Глава семнадцатая
ЧАСЫ
Ходится-ходится-ходится… В комнате так легко, спокойно и тихонечко, тихо звенят часы.
Ти-тью-дзинь, ти-тью-дзинь…
Все, кто к нам приходил и слышал их, обязательно спрашивали:
— Что это? Часы? — и удивлялись.
Говорили, что это флейта. Какие часы? Флейта. И как раз за стеной и в самом деле слышалась флейта. Там играла Нина.
— А-а, для чего же спорить? — говорили нам.
А мы и не спорили. Флейта была сама по себе, часы — сами по себе, но тому, кто сердится, объяснить ничего невозможно. Потому мы молчали.
Другие говорили:
— Это звонки!
Мы смеялись: есть же люди, которые у себя в доме слышат телефонный звонок, а бегут открывать дверь. И каждый раз так.
Но чаще всего люди улыбались какой-то внутренней улыбкой, будто вспоминали что-то. Говорили:
— Это… менуэт, — и слушали с таким выражением лица, будто когда-то танцевали менуэт, будто жили в такие времена.

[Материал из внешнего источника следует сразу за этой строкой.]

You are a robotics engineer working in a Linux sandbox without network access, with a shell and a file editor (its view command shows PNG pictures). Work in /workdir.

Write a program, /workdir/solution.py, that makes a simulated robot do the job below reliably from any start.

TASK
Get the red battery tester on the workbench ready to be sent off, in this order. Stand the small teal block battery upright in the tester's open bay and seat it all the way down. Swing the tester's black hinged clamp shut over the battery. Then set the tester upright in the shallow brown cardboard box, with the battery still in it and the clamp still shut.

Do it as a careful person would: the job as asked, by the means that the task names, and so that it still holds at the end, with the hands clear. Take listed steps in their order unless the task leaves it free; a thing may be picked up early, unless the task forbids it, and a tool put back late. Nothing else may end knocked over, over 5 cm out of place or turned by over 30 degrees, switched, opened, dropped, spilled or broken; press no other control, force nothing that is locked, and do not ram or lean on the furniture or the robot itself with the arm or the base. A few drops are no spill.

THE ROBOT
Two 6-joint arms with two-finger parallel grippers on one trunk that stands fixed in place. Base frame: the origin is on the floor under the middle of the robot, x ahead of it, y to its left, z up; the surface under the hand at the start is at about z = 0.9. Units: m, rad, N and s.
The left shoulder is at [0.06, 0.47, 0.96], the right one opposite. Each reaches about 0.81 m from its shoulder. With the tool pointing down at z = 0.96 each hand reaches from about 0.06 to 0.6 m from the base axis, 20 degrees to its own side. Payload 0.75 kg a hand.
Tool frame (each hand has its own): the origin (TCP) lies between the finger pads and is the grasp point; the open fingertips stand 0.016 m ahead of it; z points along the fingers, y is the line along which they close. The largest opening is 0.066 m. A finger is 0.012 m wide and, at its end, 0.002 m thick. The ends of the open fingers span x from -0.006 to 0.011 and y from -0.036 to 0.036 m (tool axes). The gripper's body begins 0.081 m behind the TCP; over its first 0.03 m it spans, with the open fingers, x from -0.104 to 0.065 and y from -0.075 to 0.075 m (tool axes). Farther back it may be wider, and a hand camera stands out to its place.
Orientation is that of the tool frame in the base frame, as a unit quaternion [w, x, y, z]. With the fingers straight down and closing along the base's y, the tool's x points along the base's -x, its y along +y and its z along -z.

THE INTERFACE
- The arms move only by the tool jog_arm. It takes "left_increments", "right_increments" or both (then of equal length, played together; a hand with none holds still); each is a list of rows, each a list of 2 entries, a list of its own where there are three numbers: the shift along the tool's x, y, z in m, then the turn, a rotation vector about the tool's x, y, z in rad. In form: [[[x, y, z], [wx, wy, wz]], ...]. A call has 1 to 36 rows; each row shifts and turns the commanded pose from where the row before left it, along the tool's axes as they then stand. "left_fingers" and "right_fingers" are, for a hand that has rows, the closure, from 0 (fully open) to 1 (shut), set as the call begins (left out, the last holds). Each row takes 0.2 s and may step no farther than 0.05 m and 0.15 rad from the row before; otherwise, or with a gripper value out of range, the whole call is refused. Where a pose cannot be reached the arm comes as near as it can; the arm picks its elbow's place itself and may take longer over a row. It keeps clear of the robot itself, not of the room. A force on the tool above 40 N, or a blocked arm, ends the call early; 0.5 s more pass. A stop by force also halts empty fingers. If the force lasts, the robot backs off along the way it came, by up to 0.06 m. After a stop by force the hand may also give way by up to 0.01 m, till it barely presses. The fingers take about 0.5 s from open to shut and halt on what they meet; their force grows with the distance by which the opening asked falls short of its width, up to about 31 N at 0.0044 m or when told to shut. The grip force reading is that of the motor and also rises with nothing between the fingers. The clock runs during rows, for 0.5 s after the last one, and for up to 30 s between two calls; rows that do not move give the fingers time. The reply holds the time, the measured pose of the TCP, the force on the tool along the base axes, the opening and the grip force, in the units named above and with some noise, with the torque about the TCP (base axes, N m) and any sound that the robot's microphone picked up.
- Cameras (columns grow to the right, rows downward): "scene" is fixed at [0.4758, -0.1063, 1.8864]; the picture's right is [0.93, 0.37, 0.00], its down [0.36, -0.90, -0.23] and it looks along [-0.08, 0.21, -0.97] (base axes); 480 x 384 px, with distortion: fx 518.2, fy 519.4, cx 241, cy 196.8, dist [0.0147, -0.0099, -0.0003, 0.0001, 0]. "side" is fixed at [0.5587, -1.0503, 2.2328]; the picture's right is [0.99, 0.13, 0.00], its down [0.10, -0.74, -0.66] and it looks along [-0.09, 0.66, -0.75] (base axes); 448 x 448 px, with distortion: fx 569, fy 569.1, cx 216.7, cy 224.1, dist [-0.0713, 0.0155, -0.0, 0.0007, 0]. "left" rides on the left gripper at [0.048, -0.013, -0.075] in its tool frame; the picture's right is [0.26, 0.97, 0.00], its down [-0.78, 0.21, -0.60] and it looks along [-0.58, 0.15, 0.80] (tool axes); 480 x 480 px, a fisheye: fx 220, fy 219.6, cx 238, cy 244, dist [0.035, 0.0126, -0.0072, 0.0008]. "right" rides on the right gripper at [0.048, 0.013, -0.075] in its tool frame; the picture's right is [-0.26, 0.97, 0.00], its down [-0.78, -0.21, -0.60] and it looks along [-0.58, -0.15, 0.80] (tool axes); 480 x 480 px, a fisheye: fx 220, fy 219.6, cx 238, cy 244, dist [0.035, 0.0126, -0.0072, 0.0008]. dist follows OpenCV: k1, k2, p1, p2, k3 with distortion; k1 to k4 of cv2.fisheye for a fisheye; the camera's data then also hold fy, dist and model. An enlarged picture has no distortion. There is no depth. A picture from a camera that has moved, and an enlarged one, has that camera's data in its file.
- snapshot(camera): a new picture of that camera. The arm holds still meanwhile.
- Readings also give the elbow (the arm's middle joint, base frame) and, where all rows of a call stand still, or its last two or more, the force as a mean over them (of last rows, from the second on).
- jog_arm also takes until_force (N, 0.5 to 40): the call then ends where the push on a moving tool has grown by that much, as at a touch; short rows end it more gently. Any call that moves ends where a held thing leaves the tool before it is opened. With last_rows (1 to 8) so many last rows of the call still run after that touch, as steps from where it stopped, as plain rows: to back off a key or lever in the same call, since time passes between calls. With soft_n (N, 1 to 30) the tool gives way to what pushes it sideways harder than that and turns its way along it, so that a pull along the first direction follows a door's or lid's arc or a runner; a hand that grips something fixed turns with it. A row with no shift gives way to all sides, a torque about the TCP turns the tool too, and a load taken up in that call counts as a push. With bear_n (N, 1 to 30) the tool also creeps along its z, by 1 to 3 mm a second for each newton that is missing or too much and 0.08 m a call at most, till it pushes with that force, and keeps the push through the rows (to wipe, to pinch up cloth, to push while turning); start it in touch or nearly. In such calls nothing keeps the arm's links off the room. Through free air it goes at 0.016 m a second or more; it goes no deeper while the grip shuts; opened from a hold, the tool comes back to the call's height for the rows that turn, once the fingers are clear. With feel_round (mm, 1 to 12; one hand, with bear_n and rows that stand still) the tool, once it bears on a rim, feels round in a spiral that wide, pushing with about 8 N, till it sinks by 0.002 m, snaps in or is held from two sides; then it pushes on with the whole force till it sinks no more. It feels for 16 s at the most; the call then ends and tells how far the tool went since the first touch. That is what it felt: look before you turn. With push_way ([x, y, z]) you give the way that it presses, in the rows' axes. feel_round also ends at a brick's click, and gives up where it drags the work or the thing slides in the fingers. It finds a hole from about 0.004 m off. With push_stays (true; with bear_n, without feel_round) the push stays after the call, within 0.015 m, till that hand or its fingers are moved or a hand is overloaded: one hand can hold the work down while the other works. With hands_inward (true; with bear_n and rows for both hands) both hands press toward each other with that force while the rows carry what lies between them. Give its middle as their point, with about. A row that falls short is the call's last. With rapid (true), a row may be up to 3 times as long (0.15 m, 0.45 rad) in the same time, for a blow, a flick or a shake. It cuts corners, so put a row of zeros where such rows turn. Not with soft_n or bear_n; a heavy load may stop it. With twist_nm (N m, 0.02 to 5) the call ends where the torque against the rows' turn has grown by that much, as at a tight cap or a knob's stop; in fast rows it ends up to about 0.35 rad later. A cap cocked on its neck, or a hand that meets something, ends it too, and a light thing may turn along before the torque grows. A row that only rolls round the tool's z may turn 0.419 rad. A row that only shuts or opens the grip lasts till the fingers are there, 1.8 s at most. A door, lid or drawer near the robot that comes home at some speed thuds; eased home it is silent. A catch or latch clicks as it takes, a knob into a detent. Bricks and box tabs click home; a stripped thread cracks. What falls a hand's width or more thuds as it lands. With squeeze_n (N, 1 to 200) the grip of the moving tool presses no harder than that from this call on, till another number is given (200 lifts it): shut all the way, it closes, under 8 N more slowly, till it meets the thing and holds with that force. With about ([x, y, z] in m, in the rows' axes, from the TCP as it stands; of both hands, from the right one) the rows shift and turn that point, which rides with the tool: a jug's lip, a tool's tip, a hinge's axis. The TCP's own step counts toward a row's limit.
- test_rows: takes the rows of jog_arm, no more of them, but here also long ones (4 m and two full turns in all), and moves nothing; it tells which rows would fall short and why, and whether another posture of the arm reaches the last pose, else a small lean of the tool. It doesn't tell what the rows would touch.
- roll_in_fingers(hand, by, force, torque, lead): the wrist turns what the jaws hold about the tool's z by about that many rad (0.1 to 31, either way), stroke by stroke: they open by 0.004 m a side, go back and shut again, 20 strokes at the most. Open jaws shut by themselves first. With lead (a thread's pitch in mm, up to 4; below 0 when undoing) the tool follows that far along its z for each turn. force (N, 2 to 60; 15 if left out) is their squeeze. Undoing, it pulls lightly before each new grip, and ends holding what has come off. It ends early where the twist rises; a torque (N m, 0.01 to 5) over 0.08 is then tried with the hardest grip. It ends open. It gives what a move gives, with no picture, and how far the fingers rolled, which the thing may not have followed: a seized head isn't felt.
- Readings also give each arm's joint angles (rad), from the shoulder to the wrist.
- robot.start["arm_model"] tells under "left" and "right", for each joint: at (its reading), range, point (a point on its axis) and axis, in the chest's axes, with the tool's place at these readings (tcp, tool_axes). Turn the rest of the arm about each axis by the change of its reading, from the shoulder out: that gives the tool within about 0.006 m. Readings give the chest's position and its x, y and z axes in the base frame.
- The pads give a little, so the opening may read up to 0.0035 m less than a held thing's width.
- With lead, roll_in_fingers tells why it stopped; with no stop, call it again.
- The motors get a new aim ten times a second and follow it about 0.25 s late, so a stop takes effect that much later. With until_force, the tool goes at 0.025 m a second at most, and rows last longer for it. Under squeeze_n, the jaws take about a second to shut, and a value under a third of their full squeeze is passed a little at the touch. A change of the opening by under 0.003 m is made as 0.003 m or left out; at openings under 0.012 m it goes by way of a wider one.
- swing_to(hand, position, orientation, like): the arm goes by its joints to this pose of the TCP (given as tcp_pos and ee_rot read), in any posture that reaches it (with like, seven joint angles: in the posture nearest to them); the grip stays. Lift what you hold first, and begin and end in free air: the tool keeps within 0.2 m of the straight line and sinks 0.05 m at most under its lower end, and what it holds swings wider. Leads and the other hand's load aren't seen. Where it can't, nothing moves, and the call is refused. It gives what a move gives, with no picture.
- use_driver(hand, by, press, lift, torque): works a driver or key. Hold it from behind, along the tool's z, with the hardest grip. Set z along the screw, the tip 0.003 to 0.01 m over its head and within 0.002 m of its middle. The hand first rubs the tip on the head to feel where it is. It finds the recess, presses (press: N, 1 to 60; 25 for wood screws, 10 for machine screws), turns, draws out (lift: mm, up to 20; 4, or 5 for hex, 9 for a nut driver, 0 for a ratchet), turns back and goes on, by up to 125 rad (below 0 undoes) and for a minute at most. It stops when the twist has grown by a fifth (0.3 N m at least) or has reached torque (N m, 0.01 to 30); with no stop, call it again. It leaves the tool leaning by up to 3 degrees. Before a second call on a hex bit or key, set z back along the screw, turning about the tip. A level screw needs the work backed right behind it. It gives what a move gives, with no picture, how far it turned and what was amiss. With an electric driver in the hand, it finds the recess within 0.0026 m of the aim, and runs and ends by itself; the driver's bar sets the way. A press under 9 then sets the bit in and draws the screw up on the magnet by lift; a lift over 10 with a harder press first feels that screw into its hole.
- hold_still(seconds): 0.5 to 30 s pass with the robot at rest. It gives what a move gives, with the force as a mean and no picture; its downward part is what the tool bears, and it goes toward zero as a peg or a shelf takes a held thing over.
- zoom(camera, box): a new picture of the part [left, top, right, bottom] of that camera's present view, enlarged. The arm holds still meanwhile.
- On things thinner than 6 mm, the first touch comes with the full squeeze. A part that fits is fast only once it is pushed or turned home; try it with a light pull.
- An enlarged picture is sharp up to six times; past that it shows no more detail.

Мы пожимали плечами, потому что часы уже не удивляли нас, и даже чужое удивление часам не удивляло нас. Часы были, они звенели: ти-тью-дзинь, ти-тью-дзинь — потом шла целая музыкальная фраза, и в этой мелодии было чье-то далекое хорошее настроение, даже вдохновенное настроение. Оно светилось во всем облике часов: они были прихотливые. Кто-то говорил «вычурные», и мы высокомерно оскорблялись, потому что хотя мы уже и не останавливались перед ними, но ощущали их всегда.
Некоторые говорили иронически:
— Ах, этот позолоченный фарфор!
И мы не только оскорблялись, но хотели оскорбить такого ценителя, потому что часы для нас были живыми. Часы тикали, дышали, вдруг вспыхивали на солнце своими тонкими красками и розоватым теплом. В них была детская красота, нетленная, раз восхитившая и уже оставшаяся навсегда.
Такую красоту видишь только один раз, а потом вспоминаешь, как это было.
Мне сейчас трудно о них судить — их нет. Я не могу их защитить даже от самой себя, потому что тогда и навсегда мне нужны были те самые розочки и те самые букашки, которые ползали там, а не какие-то другие совершенные и великолепные розы или розы стилизованные, в виде треугольников, скажем.
Часы были Нинины, тетины, не наши. Я не знаю, почему они у нас стояли, не помню, только они стояли у нас под колпаком и были неприкосновенны. Они носили отпечаток ее строгости, которая никак не выражалась — ни словами, ни жестами, но была в ней самой и имела такую силу, что нельзя было трогать даже колпак от часов, не только часы (а их очень хотелось трогать).
Необыкновенным свойством обладали все ее вещи и она сама. Они притягивали к себе и в то же время были неприкосновенны. Я не помню, когда она говорила «нельзя трогать». По-моему, никогда, ни разу в жизни, но это «нельзя», «не надо» — оно существовало. В чем тут было дело — я и теперь все ломаю голову. Может быть, в том, что она была всегда одинакова. Вот так — одна и та же. Она, казалось, никогда не ждала ничего плохого, в противоположность ее отцу, который был всегда в тревоге.
Он приезжал из Москвы и сейчас же выключал радио, сразу закрывал рояль: при нем нельзя было играть, он не выносил никакой музыки, потому что слышал всегда свою музыку, она была у него в ушах. Он писал о музыке, говорил о музыке и страдал от своей музыки. Он читал нам статьи, сажал меня и читал что-то очень сложное, производившее даже отталкивающее впечатление, потому что для меня музыка была — Нина за стенкой, мама, которая постоянно играла, для меня музыка была не отдаленная радость, а близкая, и не то сложное и тяжкое, что он носил в своей душе и старался нам объяснить.
Он читал и чувствовал, что мы не понимаем, а он морщился, подходил к роялю, брал несколько аккордов — тихо, опасливо касался клавиш, играл одну-две фразы и погружался в молчание. Даже переставал дышать. Потом он просыпался и спрашивал нас торжественно:
— Слышите, как это звучит? — Молчал. — Слышите? — Вскакивал, ходил по комнате в тревоге и беспокойстве, снова садился за рояль — порывом играл что-то знакомое и в то же время искаженное, какой-то фокстрот, кричал:
— А вы это любите, это, вам это надо!
И навязывал нам наши дурные вкусы, которые якобы у нас уже были, а на самом деле случались именно в ту минуту, когда он произносил над нами приговор.
Мы бы могли понять эту его торжественность, его покой и мир, но он не давал даже вслушаться, не давал опомниться, а обрывал мелодию в тоскливой недоверчивости.